941 - Le baiser et la larme
N. Lygeros
Traduit du Grec par A.-M. Bras
Alexandre
Que me voulais-tu ?
Irène
Je voulais qu’on se rencontre …
Alexandre
Pourquoi ?
Irène
Toi, ils ne feront pas attention à toi.
Alexandre
Qui ne fera pas attention à moi ?
Irène
Seul Dieu pense à toi !
Alexandre
Et ma grand-mère !
Irène
Oui, mon chéri, tu as raison … ta grand-mère aussi …
Alexandre
Alors dis-moi ! (Un temps.)
Irène, hésitante.
Tu sais ce qu’est une icône ?
Alexandre
Ma grand-mère en a beaucoup.
Irène
Mais elle, elle est unique.
Alexandre
Je croyais qu’elles étaient toutes uniques.
Irène
Oui c’est vrai. (Un temps.) Elle, est différente (Un temps.)
Elle est de Constantinople.
Alexandre
De Constantinople ?
Irène
C’est une petite copie de la grande …
Alexandre
Mais alors, elle n’est pas unique …
Irène
Seulement c’est elle qu’ils cherchent !
Alexandre
Qui ?
Irène
Les haches de la lune.
Alexandre
Je ne te comprends pas …
Irène
Ca ne fait rien … C’est important que tu conserves cette icône avec toi.

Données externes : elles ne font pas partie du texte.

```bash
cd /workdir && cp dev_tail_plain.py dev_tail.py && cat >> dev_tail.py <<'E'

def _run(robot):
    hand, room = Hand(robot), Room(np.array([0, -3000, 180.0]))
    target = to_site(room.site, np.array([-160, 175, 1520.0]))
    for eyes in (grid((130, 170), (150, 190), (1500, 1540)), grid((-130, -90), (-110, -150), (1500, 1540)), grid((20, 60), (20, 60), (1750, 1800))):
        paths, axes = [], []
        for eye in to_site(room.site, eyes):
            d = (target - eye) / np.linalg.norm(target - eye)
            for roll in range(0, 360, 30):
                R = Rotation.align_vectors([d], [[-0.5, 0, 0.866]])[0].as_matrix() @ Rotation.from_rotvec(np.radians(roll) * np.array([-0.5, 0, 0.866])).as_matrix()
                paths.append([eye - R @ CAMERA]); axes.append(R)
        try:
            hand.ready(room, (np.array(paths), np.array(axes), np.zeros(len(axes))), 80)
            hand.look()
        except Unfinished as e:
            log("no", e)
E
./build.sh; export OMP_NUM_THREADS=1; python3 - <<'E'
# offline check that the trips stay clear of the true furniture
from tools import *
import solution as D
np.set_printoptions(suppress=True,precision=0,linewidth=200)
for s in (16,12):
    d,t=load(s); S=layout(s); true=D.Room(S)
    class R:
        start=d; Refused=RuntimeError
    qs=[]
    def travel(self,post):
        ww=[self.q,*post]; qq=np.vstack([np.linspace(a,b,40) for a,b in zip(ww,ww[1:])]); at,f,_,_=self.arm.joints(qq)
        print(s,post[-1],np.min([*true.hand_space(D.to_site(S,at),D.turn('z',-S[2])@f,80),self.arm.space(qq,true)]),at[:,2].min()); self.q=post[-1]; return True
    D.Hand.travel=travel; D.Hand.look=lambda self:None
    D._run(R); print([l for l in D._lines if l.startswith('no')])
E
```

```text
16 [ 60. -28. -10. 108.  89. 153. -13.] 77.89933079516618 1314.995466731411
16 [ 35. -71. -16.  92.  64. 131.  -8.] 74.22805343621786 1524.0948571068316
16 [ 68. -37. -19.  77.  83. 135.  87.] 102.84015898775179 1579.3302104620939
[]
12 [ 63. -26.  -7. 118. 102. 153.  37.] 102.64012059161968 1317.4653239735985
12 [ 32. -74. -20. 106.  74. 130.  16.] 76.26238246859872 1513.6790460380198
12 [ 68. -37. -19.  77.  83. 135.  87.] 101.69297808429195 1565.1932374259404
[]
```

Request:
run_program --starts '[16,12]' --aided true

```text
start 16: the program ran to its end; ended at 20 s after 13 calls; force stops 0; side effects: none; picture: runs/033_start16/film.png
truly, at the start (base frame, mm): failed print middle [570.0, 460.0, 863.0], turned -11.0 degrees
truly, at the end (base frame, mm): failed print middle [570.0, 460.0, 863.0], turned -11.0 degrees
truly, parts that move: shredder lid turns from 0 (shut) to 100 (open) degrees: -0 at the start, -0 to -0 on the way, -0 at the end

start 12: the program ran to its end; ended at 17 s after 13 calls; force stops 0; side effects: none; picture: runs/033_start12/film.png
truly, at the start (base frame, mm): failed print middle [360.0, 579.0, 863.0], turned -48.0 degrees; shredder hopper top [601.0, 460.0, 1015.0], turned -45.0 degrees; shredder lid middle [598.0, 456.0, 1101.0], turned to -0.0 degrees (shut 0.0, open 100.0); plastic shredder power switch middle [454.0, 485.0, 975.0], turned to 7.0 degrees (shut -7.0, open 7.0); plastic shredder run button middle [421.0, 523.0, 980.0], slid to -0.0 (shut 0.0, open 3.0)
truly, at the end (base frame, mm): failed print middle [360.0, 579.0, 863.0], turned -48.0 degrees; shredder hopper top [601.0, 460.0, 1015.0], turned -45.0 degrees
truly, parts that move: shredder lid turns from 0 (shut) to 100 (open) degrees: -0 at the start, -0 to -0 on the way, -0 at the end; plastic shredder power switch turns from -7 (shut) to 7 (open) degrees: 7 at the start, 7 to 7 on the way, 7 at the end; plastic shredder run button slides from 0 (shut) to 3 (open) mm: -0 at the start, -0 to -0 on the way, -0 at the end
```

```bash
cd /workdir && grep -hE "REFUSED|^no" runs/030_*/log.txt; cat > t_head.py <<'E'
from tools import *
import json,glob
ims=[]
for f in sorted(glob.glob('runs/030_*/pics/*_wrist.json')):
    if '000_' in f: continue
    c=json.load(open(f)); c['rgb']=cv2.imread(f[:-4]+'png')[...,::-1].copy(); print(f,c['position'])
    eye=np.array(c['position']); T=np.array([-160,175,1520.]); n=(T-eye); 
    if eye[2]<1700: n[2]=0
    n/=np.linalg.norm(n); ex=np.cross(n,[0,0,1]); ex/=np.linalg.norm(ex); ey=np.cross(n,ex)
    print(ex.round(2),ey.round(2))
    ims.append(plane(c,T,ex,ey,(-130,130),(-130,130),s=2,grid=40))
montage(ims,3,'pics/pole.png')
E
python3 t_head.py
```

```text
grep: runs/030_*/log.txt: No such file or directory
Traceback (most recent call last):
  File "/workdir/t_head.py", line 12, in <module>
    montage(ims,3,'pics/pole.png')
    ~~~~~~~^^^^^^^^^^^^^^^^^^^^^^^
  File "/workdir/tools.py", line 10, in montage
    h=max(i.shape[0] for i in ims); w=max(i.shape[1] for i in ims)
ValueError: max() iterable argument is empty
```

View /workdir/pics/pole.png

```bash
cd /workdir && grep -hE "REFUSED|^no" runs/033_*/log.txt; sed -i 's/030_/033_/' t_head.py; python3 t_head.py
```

(Irène donne une petite icône à l’enfant. Alexandre la regarde.)
Alexandre
Elle est étrange … (Un temps.)
C’est la première fois que j’en vois une comme ça.
Irène
C’est cela que je voulais te dire.
(Le petit regarde à nouveau l’icône et l’embrasse.)
Irène
Non, il ne faut pas !
Alexandre
Mais la Sainte Vierge aussi embrasse le Christ !
Irène
La Sainte Vierge, c’est autre chose.
Alexandre
Moi aussi je l’aime.
Irène
Quel rapport cela a-t-il avec le baiser ?
Alexandre
Quand on aime quelqu’un, dit Grand-mère, il faut souffrir pour lui.
(Il penche la tête.)
Irène
Pardon, Alexandre, je ne voulais pas te blesser.
Alexandre
Elle, elle sait qu’il va mourir.
(Un temps.) (Le petit Alexandre pleure.)
Irène
N’oublie pas ! Tu ne dois la montrer à personne !
Alexandre
(Il essuie ses larmes avec sa manche.)
D’accord !
(Un temps.)
Je sais où je vais la cacher.
Irène
Ne me le dis pas ! Je ne dois pas le savoir !
Alexandre
Je ne le dirai à personne !
(Il laisse l’icône sur la table.)
Irène
Sauf à l’inconnu …
(Un temps.)
Alexandre
Qui est l’inconnu ?
Irène
Tu l’apprendras bientôt … (Un temps.) Tous l’attendent.
Alexandre
Bon.
Irène
C’est curieux que ta grand-mère ne te l’ait pas dit … (Un temps.)
Sauf si … (Un temps.)
Ah, j’ai compris maintenant. Elle t’a demandé de ne rien dire …
Elle a raison, c’est notre secret.
Alexandre
L’inconnu sait pour l’icône ?
(Il la montre.)
Irène
Oui. (Silence.) C’est la raison de sa venue.
Alexandre
Il vient de loin ?
Irène
Il faut que je parte maintenant …
Alexandre
Tu n’as pas répondu !
Irène
N’oublie pas ! A personne !
Alexandre
Je n’oublierai pas, je ne veux pas que tu meures.
Irène
Ah, cette grand-mère ! Elle t’a appris beaucoup de choses et tu es si petit.
Alexandre
Je ne suis plus petit.
(Irène le serre contre elle et le soulève. Le petit Alexandre lui aussi l’étreint. Il lui donne un baiser dans le cou et pleure en regardant l’icône posée sur la table.)